Genau das gleiche Vorgehen kann nun anstatt mit Zahlen auch mit den aus einem Text gewonnenen Wörtern verwendet werden (zur Herkunft der Texte später mehr).

Die Wörter eines Textes werden in eine Liste geschrieben und anschliessend zur Generierung eines zufälligen Textes genutzt.

Anstelle der zufälligen Zahlen werden so zufällige Wörter auf dem Bildschirm ausgegeben.

Die Bildschirmausgabe zeigt, die Wörter wurden wild zusammengewürfelt und haben keinen Bezug zueinander.

Dass die generierten Wörter thematisch zusammenpassen, hängt damit zusammen, dass diese aus einem Klexikon-Text zum Thema „Steinzeit“ stammen.

Struktur des Textes nutzen

Da es nicht das Ziel ist, zusammenhangslose Texte zu produzieren, soll in einem nächsten Schritt die Abfolge der Wörter im Text genutzt werden, um ein besser passendes Ergebnis zu erzielen. Ob die entsprechenden Programmblöcke richtig funktionieren, kann mithilfe der Snap!-Blöcke ebenfalls schnell anhand der Zufallszahlen überprüft werden. Das Augenmerk hier, soll aber nun den eigentlichen Texten gelten.

Eine erste einfache Idee besteht darin, dass nicht ein zufälliges Wort verwendet wird, sondern ein Wort, welches im Text auf einen schon vorhandenen Begriff folgt. Als Beispiel sollen die beiden folgenden Sätze aus dem Klexikon (wieder zu Steinzeit) dienen:

Wie die Menschen in der Steinzeit lebten, müssen die Archäologen aufgrund von Funden herausfinden. Die Steinzeit ist der älteste Abschnitt in der Geschichte der Menschheit.

Während in diesem kurzen Text die meisten Wörter eindeutige nachfolgende Begriffe haben, gibt es für die beiden Artikel „die“ und „der“ mehre Möglichkeiten. Damit kann nun eine Liste mit folgender Struktur aufgebaut werden:

... > ...

der > älteste, Menscheit

die > Menschen, Steinzeit

... > ...

Ob dabei das „Die“ ebenfalls berücksichtig werden soll, hängt davon ab, wieweit die Texte in der Wortliste vereinfacht werden sollen.

Das Snap!-Beispiel stell für das Erzeugen einer entsprechenden Liste (Struktur) folgenden Block zu Verfügung:

Die Erzeugung eines einfachen benötigt schon wesentlich mehr Aufwand als die blosse Aneinanderreihung zufälliger Wörter.

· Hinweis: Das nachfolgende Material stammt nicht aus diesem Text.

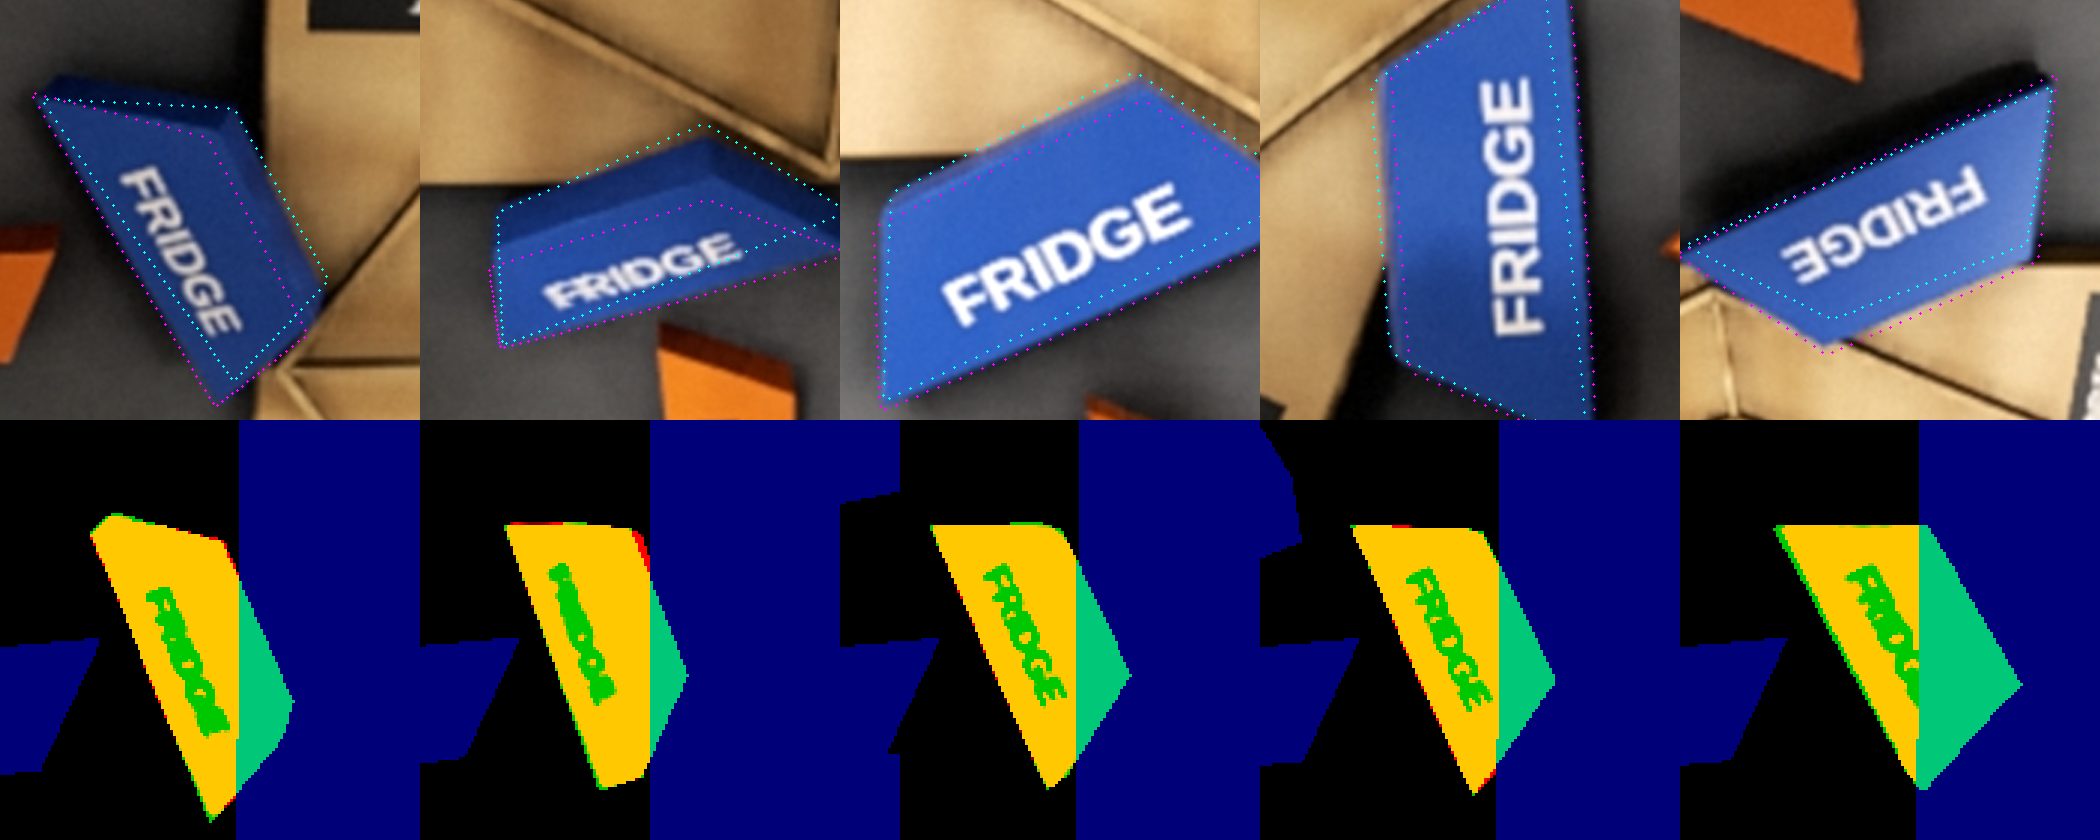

Das einfache Wörterbuch wird in mehreren Schritten erzeugt. Zuerst einmal werden alle Wörter mit ihren nachfolgenden Wörtern verknüpft. Anschliessend wird überprüft, ob es Wörter gibt, die mehrmals im Text vorkommen. Für diese wird dann ein gemeinsamer Eintrag mit allen nachfolgenden Wörtern erzeugt. Schliesslich wird die so gewonnene Listenstruktur noch einmal vereinheitlicht.

Für das Wort „ist“ sieht der entsprechende Listeneintrag beispielsweise so aus:

Im Text stehen mehrere verschiedene Wörter nach dem Wort „ist“.

Wird nun dieses Wörterbuch für die Generierung von Texten verwendet, kann das Programm überall dort, wo mehrere Alternativen zu Verfügung stehen, eine Zufallsentscheidung treffen. Die dafür benötigten Blöcke sind:

Bei den benötigten Blöcken muss nun etwas mehr Aufwand betrieben werden, die Grundstruktur bleibt aber gleich. Der zusätzliche Index wird für einen einfacheren Zugriff auf das Wörterbuch erzeugt.

Die so erzeugten Texte täuschen einen höheren Zusammenhalt vor als wirklich vorhanden ist, denn aufgrund der überschaubaren Textmenge sind jeweils nicht besonders viele Entscheidungsalternativen vorhanden. Trotzdem sind viele Logikbrüche im Text zu erkennen.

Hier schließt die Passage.